DS has DH's surname. I carried him for nine months, felt him moving around inside me, gave birth to him, breast fed him and spend most of my days with him. Giving him DH's surname seems (to me) to equal the balance somewhat. It doesn't really occur to me that we have different names and so far hasn't caused any problems. I suppose people assume I'm not married to DS's dad but that's not a problem. Hyphenating our surnames would have sounded ridiculous.

WidowWadman · 01/03/2010 18:20

My daughter had a different surname to me for the first 10 months of her life (until I married her dad) and we never encountered any problems, despite me having had a very German name and hers being very English.

LightShinesInTheDarkness · 01/03/2010 18:22

DH and I have been married for 20 years, I have never been Mrs X or used his surname. When the DCs came along, I actually thought it would be more odd for them to have my surname than his, as people may assume they were not his kids, which seemed unfair!

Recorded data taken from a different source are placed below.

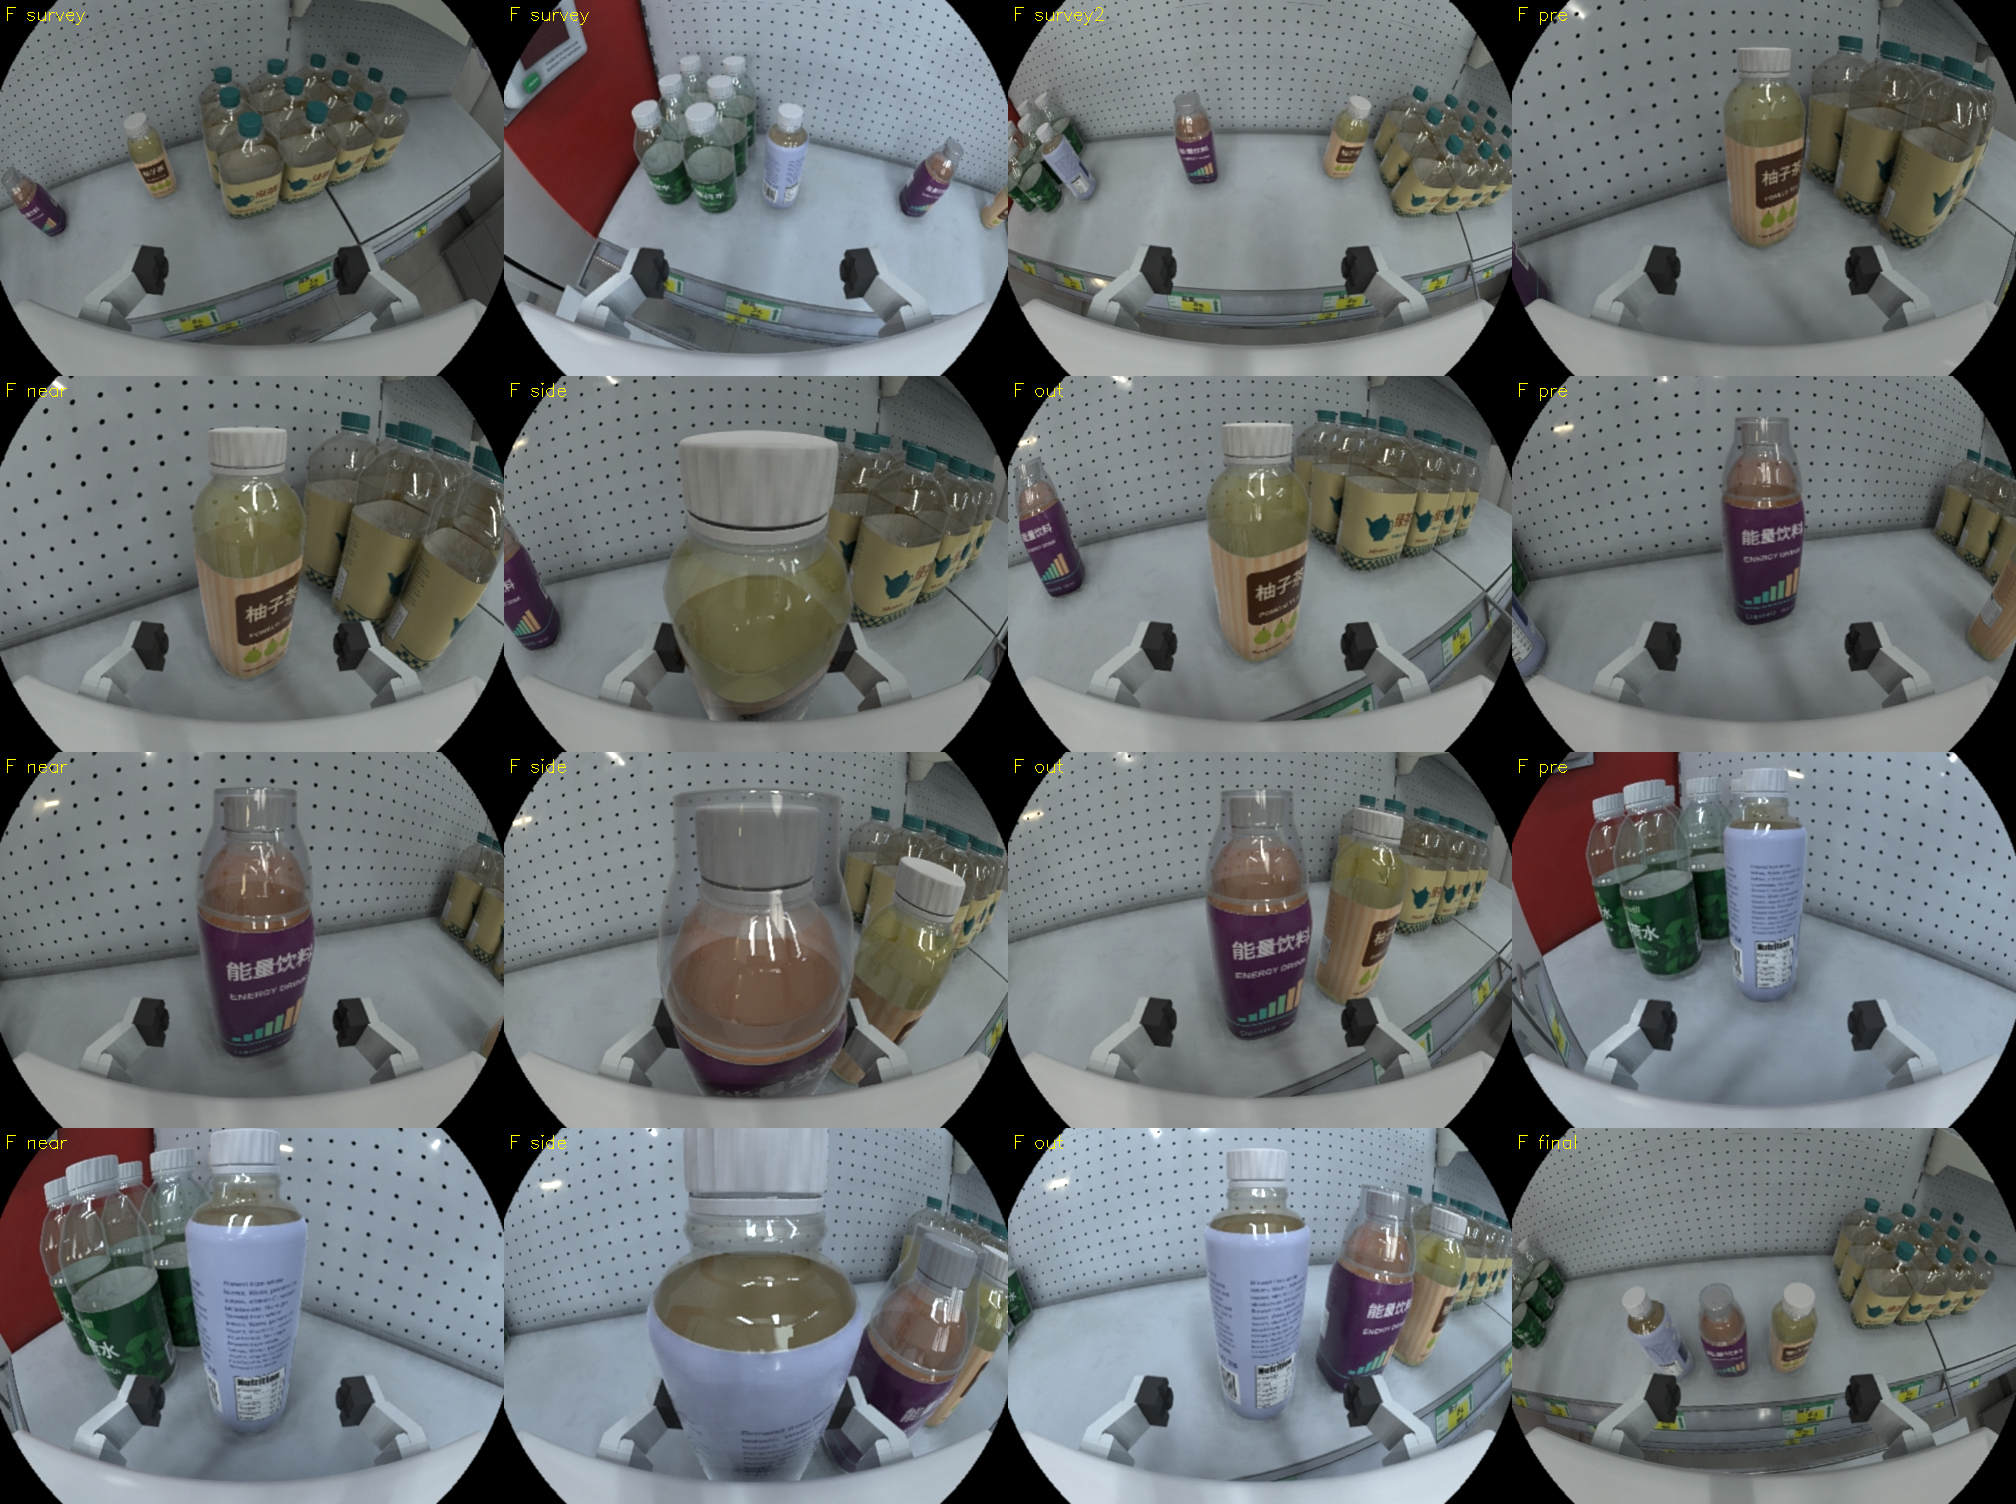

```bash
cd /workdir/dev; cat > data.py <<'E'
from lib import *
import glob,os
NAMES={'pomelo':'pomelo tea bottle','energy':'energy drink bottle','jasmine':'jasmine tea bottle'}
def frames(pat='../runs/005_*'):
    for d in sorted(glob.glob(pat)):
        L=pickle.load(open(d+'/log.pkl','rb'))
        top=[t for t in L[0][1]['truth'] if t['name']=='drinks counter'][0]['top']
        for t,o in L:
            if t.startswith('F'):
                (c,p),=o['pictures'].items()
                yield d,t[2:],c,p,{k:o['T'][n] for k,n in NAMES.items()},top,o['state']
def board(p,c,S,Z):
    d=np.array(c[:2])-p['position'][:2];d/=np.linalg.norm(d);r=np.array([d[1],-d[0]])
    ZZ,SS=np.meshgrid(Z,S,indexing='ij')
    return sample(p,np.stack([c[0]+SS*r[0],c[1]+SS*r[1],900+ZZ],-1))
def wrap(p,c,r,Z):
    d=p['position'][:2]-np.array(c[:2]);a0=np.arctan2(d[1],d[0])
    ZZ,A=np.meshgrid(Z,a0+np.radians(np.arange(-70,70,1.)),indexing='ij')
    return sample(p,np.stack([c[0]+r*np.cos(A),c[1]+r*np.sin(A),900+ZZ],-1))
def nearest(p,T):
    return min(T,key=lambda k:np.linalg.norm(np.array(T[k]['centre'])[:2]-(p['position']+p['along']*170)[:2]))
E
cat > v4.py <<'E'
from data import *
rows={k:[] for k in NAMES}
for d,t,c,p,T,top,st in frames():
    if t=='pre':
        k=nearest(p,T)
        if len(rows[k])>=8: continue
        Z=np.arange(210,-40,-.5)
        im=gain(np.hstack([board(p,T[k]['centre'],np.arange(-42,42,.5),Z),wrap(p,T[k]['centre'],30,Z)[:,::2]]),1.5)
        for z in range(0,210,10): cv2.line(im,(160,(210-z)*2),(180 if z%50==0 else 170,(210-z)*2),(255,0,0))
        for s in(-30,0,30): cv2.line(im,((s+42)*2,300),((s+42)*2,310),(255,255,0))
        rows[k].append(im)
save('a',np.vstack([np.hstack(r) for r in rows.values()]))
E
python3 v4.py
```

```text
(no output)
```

No-one has ever said anything about it - I just use my name and the DCs use theirs.

janeite · 01/03/2010 18:24

My two dds have dp's surname. I kept my name from my marriage because that was my 'work' name, rather than reverting back to my maiden name. Dp and I aren't married but if we ever do get around to it, I will not take his name. It's fine; never been a problem.

Prinpo · 01/03/2010 18:27

I'm similar to LSITD in that we're married but I use my own name. DCs have DH's surname. I felt that, had they had my name, people would have assumed he was their stepdad and I didn't want that (nothing against stepdads, they're fab, I just wanted him to be recognised as their dad). I've never encountered any problems, apart from one stupid midwife who couldn't understand that I was married but had a different surname to DH - she assumed I must be married to someone else!

FWIW, it's also a useful lesson in feminism for your baby when s/he gets a bit older.

MaMight · 01/03/2010 18:30

Never been an issue for us.

LaDiDaDi · 01/03/2010 18:35

I'm in the same situation, I think, as janeite. I got married and changed my name then got divorced. My married name is now very much my "work" name so I never changed it back. My dc have dp's name as I wouldn't want them to have effectively my ex-h's name nor my never used maiden name.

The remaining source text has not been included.